Соскочил с седла, бросил повод, пошел, шатаясь от свербящей думки в широкую, пахнущую чабрецом и уже расцветающей душицей, звенящую тысячами цикад, ночную степь.
Сидел-сидел, поминутно сплевывая, нервно грызя травинку и вдруг повалился, как подкошенный, набок:
…-Да што ж я… и весь свой… век так буду, -хрипел, катаясь по молодой травке, исходя тоской и пеной, -мучиться?! Да што ж… я… наделал-то…
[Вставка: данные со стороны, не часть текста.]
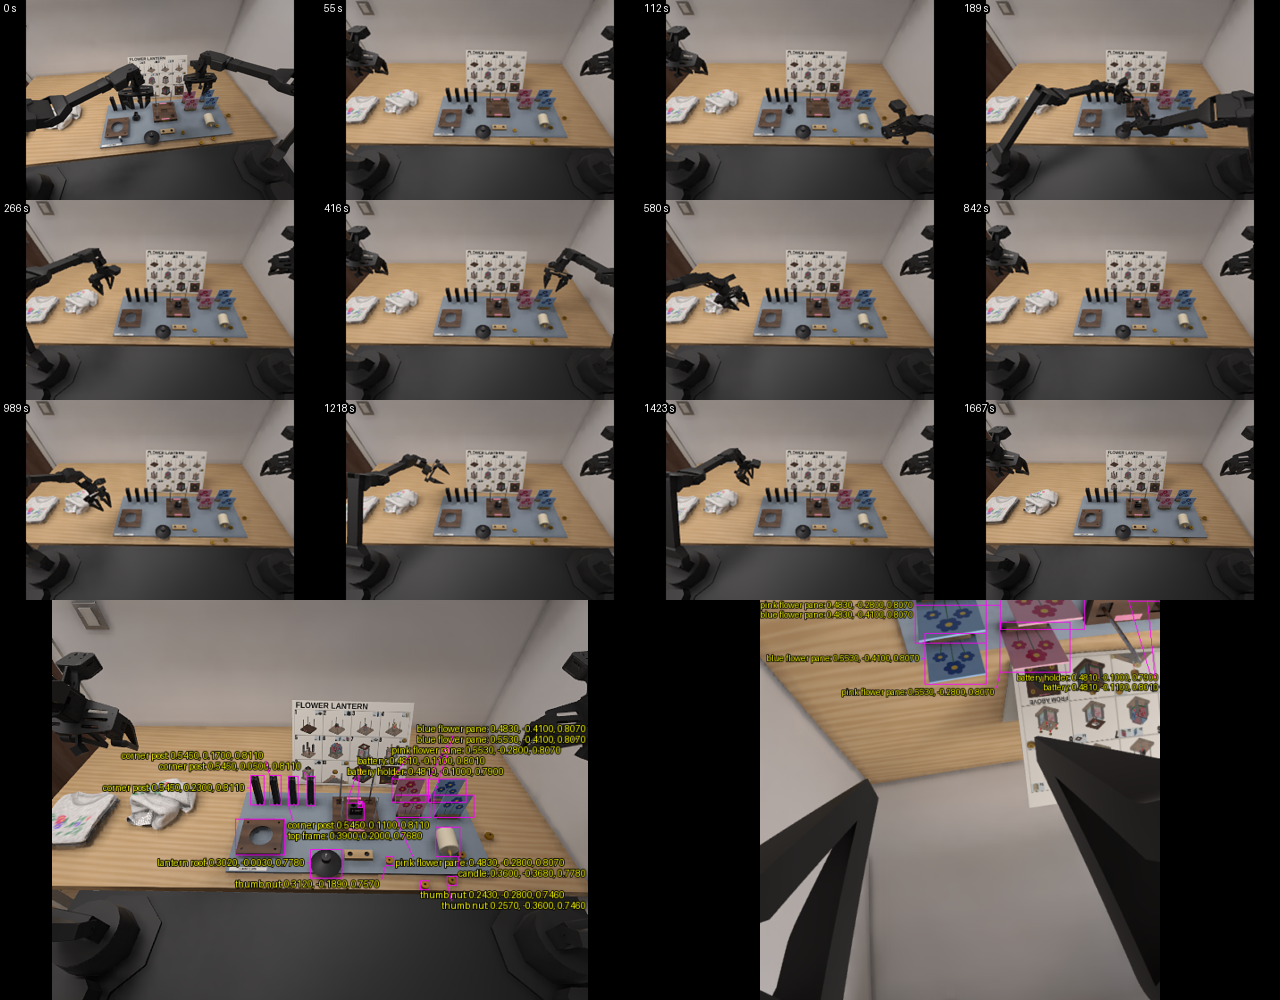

Поднимался, крутился волчком по гулкой черной степи и искал, искал глазами кого-то, не находя во мраке ничего, кроме бездны.
– Пр-р-рости, Мокеич! Прости-и-и… Ты меня-я-я…, – глухо, по-волчьи тужил, как на тризне друга, -прости, команди-и-ир… Видит же… Бог! Ить… спасти ж тебя хотел…, -задыхался, глотая соленые теплые слезы, -китайца удави-и-и-л… И спас бы! Спа-а-а-с! Ушли бы!.. А ты-ы-ы… Не пошел!.. Не пош-шел! Пр-р-ротив них… не пош-ше-е-ел!..По-ве-рил! По-ве-рил! А-а-а-а!…
Но так же тускло и молча мерцали звезды и весело и многоголосо пели цикады и, слушая их вековечную песню, молчала угрюмо темная степь. Почти промеж ног проскочила, весело сверкая золотыми кольцами в голубом свете луны, юркая степная гадюка.
-Ишь, проклятая… Граеть, под Троицу… Видать, што… На дождь.
Припомнилось отчего-то как мамаша, накануне Троицына дня, истово помолясь Богородице, уходила до свету в степь. Верталась с охапками душистого, мокрого от росы чабреца и разносила его по комнатам, тихонько шепча «Отче наш… Иже еси… на небеси…».
В ответ на Гришкины усмешки ворчала сердито:
-Все то вы, молодняк, не знаете и не понимаете… А придеть ваш час, и узнаете, и поймете… Во имя отца и сына… Святаго Духа…
Сел на склоне балки, обхватив мокрые дрожащие колени, склонил тяжелеющую голову. Под треск цикад снова ушел в себя. Поплыло от чего-то перед глазами теплое детство, ленивая от жары речка, черные от загара пацаны и он, Гришка, таскающий со дна реки, из теплых, живых нор шершавых, зеленых молодых раков… Пальцы ноги проваливаются вниз, в глинистое тепло рачьей норки с твердыми краями, Гришка ныряет, рукой протискивается в узкую нору, выныривая, под визг девчонок на берегу, с размахом швыряет громадного, покрытого лишаями рака на берег… А-а-а-а… Э-э-эх! И вдруг, как из уже другой жизни, медленно выплыло перед ним темное, синюшное, ободранное от побоев лицо комполка Гаврилова, подернулось лепкой, иконной желтизной, скривилось болевой судорогой:
-Ты што… Убег, Гриша?..
И громовым разрывом ударил в виски и низкие потолки подвала выстрел нагана. Со звоном отлетела в угол гильза.
И ласковые слова пожилого усатого казака:
-Што, солдатик?.. Уработал свово… комис-сарика?
Гром вдруг всполохнул степь и раскатился, аукаясь, по притихшим балкам и поймам ручьев.
Упал, задыхаясь, на спину, раскинул широко руки, ладонями греб, рвал и рвал молодую степную траву. Луна, тихо продираясь сквозь косматые черные тучи, все так же невозмутимо катилась и катилась по ночному небу.